Heart failure (HF) is one of the most prevalent health conditions worldwide. The cost of treating the infection is estimated to rise even more little measures are taken to address it. According to Blecker et al. (2016), the prevalence of heart failure has been on the rise despite the few reported cases of admissions and readmissions in hospitals. One major challenge in the control of heart failure is late detection. Pujades-Rodriguez et al. (2018) report that diagnosing this illness at an early stage can save many lives because medical practitioners will be able to implement evidence-based lifestyle and pharmacological treatment interventions which can delay and possibly prevent its progression. This research identifies practical measures that can be implemented to ensure that chronic conditions (such as heart complications) are detected quickly and early in primary health care.
The study conducted by Blecker et al. (2016) utilized electronic health records (EHRs) which were applied in Geisinger Health Systems between 2003 and 2010. The Geisinger Health Systems are integrated healthcare that provides health services in 31 counties of central and northeastern Pennsylvania and involves 41 Community Practice Clinics (Blecker et al., 2016). Concerning the knowledge and driven insights, the study using the EHRs detected a total of 4,644 heart failure cases during clinical diagnosis. The process of identifying patients varied considerably, but results were explained based on several factors, including outpatient diagnosis, Framingham-related symptoms, medication orders, and reconciliation, the outcome of laboratory tests, and patient and reconciliation lists. The research examined a range of other complications which might lead to heart failure. These diseases included hypertension, diabetes, and coronary-related problems known as the knowledge-driven features. From the results obtained, it was confirmed that the most significant known risk factor for heart failure was hypertension-related (Pujades-Rodriguez et al., 2018). From all the selected models used, hypertension was seen as the most dangerous feature aerating in the cases. Cardiac complications, such as diabetes, did not record many instances.

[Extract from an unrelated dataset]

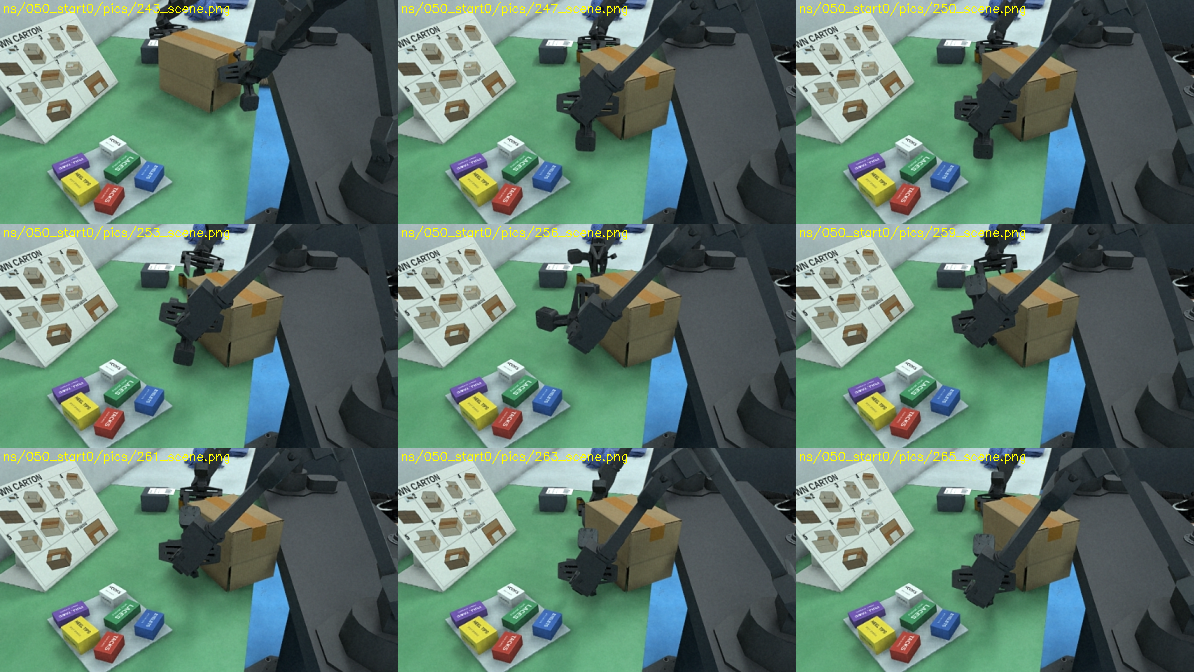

The study puts much trust in the knowledge-driven features and includes all of them in the model. However, this research can have profound implications. The results of the investigation revealed that certain knowledge-driven features could not be predicted because of several reasons. The overall quality of the data captured by electronic health records is one of the main concerns associated with using these systems. Based on the findings of their study, Blecker et al. (2016) observe that it is essential to quantify the predictive power and eliminate the features that are not predictive to improve their usage. Another shortcoming of the model is the problem of formulation which focuses on the orthogonal components. This practice results in redundancy among the elements themselves and reduces the function ability of the most significant feature. Therefore, despite their many benefits, electronic health records have several limitations which compromise their efficacy in the primary case.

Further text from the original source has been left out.